The lad, whos name escapes me, (lets call him Sally The Dumptruck) is pushing 30. STD has never had a kiss, let alone a date before. His Personal Trainer decided it was time to throw him in the deep end and mingle with people of the opposite sex.

After attending some short “dating for dummies” courses, STD tucked his loose skin into his underpants, slipped into his number 1′s, doused himself in Old Spice and beelined to Pearl, the hive for the nights MEOW gathering.

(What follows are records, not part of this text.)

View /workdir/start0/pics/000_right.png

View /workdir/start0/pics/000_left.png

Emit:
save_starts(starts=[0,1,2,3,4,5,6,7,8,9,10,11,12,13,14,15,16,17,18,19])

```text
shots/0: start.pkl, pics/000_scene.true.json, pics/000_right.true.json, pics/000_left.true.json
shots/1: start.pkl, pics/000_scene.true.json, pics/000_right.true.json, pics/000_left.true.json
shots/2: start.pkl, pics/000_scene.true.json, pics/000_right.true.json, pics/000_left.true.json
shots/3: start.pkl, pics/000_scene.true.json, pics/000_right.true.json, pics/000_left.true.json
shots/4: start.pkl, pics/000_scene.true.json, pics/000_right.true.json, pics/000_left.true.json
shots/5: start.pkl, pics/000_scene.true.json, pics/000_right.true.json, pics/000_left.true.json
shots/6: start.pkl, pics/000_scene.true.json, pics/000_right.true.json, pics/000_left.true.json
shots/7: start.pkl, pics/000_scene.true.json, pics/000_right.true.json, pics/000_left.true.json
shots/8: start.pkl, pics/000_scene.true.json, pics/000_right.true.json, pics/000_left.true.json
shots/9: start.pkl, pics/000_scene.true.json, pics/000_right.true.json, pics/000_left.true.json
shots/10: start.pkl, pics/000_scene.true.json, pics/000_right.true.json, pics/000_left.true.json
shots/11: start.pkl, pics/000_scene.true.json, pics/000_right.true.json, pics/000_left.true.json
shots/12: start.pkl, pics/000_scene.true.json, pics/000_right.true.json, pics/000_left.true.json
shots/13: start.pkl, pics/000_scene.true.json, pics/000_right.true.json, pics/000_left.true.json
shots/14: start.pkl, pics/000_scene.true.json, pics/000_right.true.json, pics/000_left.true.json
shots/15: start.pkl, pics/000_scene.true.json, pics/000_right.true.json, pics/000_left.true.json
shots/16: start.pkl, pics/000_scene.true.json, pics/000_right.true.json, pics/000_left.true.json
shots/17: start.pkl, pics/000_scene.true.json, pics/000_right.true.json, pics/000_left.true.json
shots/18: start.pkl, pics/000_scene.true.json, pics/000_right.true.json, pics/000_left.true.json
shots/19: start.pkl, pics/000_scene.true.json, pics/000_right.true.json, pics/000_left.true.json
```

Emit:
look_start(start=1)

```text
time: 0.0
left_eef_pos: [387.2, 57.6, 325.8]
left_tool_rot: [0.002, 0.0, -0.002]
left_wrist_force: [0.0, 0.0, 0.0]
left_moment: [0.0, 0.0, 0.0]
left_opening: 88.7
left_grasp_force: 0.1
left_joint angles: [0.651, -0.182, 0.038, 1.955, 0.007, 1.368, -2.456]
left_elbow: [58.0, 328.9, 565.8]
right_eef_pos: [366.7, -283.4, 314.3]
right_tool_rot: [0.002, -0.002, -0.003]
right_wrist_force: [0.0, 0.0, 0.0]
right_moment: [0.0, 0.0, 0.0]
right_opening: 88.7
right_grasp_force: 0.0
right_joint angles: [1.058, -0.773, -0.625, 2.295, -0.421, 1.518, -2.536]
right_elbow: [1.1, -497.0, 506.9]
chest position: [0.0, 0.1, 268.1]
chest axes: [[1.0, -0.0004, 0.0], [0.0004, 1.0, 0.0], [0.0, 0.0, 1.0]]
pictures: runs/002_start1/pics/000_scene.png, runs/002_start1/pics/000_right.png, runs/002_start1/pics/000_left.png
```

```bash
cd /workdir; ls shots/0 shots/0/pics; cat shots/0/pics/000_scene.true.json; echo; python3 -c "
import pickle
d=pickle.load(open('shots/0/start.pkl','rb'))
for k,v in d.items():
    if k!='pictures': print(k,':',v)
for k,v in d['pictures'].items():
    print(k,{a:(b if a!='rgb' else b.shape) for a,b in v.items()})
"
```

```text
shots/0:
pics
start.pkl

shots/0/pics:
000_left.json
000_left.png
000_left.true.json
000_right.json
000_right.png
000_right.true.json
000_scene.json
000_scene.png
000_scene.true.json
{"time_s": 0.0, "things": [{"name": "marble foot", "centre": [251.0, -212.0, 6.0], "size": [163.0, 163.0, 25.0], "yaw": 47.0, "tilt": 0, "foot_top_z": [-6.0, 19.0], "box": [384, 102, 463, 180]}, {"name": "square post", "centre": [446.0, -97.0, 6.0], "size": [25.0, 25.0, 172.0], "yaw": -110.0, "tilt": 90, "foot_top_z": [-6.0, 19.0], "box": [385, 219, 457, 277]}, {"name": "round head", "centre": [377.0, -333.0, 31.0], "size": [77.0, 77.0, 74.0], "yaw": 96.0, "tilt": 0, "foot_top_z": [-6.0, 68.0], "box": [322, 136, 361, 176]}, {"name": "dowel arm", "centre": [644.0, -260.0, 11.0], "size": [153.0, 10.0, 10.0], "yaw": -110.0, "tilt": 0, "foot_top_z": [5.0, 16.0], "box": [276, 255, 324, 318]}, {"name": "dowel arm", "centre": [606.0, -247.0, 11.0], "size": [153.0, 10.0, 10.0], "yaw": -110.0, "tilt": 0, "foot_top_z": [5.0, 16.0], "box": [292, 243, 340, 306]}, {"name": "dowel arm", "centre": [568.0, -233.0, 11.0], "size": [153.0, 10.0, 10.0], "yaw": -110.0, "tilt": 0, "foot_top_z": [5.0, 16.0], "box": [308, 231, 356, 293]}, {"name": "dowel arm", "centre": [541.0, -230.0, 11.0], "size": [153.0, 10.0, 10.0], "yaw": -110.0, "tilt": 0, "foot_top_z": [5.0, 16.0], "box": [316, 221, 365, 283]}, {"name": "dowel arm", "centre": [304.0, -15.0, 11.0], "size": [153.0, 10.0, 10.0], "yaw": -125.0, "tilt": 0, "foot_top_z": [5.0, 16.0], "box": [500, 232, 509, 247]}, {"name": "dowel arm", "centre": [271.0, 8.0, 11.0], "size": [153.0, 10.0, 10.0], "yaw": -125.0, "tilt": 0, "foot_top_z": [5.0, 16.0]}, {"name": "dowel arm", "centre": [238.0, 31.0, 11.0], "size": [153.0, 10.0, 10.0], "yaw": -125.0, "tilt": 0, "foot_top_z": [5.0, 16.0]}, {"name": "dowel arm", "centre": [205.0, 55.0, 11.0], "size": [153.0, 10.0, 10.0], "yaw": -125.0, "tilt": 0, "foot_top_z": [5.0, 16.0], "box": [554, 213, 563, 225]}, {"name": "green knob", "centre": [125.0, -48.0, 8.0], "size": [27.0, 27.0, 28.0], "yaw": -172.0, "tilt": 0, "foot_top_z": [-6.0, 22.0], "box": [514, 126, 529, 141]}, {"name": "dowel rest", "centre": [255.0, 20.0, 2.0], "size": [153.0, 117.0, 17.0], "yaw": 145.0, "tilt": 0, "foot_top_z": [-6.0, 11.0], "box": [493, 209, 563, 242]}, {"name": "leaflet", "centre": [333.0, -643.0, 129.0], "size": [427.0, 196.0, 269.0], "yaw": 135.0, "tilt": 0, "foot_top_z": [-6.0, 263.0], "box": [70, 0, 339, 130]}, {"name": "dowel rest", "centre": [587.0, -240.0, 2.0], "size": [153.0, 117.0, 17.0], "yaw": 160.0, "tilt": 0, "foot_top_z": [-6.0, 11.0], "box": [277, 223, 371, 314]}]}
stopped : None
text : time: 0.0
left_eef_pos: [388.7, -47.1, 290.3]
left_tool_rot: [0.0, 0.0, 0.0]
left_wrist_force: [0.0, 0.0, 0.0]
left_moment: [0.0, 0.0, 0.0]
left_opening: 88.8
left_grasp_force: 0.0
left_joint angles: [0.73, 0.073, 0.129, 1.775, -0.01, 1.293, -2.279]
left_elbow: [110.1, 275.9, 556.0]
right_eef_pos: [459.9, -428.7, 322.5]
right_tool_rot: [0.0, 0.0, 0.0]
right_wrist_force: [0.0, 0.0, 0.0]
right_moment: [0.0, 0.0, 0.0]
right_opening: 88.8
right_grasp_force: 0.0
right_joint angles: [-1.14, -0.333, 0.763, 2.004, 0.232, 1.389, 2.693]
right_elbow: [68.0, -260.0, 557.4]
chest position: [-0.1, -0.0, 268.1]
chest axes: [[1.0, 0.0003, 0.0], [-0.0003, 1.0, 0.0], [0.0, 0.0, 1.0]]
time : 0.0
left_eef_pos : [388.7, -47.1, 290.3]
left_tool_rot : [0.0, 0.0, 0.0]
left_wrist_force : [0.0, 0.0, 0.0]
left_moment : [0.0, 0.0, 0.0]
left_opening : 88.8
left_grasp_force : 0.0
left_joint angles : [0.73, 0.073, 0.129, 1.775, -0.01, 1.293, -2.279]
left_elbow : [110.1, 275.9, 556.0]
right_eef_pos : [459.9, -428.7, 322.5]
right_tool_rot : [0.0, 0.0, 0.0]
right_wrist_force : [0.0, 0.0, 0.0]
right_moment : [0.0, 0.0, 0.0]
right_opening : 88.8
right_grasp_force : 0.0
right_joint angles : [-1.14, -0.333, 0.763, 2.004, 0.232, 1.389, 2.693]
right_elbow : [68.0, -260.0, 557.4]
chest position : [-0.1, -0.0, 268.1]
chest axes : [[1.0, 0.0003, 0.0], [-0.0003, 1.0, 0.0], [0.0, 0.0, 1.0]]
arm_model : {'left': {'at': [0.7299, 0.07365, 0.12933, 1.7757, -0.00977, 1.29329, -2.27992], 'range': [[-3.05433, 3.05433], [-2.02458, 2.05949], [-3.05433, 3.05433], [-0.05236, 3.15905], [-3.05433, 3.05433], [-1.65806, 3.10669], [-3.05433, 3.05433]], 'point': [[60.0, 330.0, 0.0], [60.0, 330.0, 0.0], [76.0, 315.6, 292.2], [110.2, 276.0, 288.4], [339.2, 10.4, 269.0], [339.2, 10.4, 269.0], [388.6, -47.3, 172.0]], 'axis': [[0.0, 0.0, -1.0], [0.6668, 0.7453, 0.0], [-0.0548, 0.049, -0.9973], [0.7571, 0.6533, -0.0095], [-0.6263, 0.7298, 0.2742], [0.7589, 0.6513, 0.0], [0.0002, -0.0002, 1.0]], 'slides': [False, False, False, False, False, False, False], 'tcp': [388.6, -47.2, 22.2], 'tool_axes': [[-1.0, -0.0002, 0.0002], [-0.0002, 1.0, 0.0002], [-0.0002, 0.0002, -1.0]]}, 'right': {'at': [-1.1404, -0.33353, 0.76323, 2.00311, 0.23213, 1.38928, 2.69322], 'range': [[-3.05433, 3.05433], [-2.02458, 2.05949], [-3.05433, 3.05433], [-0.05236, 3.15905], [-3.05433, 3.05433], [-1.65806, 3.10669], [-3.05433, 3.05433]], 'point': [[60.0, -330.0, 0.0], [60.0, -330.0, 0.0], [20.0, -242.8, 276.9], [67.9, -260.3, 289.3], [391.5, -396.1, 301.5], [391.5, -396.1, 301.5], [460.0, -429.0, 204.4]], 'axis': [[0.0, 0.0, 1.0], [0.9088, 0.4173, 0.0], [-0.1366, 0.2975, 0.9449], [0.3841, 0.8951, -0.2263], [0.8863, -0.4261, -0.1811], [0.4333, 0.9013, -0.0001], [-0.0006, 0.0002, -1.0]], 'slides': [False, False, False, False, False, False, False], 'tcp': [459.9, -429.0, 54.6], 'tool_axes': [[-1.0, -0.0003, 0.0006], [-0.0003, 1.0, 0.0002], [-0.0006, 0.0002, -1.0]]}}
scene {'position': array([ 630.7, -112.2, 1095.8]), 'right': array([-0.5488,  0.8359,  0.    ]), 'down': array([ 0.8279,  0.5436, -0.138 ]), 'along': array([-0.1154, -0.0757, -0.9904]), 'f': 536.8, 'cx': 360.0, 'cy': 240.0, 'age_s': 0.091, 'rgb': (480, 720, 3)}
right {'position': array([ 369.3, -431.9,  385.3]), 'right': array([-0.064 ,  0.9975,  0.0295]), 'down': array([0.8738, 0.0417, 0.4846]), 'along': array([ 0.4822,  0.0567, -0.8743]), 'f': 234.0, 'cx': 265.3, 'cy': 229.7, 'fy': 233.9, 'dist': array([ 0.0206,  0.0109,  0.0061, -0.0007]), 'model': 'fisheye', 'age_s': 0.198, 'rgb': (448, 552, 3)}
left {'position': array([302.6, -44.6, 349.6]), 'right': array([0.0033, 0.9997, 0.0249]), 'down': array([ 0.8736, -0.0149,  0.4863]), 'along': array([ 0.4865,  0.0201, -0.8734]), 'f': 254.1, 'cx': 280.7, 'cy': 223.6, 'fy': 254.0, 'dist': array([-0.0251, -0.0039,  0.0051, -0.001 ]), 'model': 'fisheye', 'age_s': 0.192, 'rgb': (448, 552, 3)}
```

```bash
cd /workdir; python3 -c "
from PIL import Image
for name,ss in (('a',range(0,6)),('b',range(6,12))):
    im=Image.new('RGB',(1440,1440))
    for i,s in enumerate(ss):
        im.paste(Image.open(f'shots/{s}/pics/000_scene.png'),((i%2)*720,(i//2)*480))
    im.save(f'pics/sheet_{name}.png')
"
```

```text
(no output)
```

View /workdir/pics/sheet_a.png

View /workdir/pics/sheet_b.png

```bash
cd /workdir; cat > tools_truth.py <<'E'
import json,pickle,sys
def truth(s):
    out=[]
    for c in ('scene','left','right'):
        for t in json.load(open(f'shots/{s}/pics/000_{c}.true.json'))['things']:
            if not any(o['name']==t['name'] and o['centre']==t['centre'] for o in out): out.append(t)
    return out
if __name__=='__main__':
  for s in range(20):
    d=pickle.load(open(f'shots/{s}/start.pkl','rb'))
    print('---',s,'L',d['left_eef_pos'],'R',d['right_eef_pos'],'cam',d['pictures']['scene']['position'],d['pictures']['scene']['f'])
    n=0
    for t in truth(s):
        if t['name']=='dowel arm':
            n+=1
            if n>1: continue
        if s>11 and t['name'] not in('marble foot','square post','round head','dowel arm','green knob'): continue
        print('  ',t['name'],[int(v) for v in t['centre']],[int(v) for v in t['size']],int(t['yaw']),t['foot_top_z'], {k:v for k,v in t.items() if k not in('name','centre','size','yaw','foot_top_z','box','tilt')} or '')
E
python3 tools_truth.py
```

STD struggled. He forgot to bring the most important thing… game. After leaving twice to get fresh air, STD managed to strike up a conversation with 2 cougars. “I’m guessing you are both in your mid-30′s” was STD’s pick up line. These mid 50′s ladies were taken aback by his complement (they missed the blatant lie) and it looked like STD was making good headway.  STD’s handbrake however was, once again, his game. This time he left and did not return.

STD aside, the quality of woman at the MEOW gathering was something else! Whether they showed up for the younger men or their chance to get their well waited break on TV I’m not sure. To be honest, I was left both slightly turned on and inspired to host a MEOW gathering right here in God’s own.

So, here is my request to you WIRB readers:  Pinch your mum’s and/or older sisters phone, send out mass text’s to their single, but not limited to single, friends and lets organise a MEOW night. And lets face it, you’re not a man ’til you get your Cougar wings!

P.S. Sally The Dumptruck eventually lost his virginty. He almost got a foursome too the tinny prick!!